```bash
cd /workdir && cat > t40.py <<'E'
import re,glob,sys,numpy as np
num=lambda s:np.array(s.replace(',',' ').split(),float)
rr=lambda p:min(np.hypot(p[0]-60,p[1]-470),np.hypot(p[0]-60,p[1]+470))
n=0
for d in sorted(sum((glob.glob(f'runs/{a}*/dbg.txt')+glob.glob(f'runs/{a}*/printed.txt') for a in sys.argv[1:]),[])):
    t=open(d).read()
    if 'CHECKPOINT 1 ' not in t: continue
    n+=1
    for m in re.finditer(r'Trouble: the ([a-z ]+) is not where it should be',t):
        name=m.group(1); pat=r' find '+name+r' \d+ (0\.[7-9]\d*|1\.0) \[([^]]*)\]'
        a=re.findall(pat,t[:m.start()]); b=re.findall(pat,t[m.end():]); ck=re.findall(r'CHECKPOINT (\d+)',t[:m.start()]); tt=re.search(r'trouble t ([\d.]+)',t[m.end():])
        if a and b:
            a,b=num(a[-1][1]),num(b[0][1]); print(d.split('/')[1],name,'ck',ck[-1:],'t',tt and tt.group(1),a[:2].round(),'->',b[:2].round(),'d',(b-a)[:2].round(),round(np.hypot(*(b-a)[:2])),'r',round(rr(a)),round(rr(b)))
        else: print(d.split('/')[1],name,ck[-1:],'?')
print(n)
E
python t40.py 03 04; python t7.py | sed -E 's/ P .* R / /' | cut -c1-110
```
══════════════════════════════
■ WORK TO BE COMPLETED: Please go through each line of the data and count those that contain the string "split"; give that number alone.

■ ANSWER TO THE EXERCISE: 3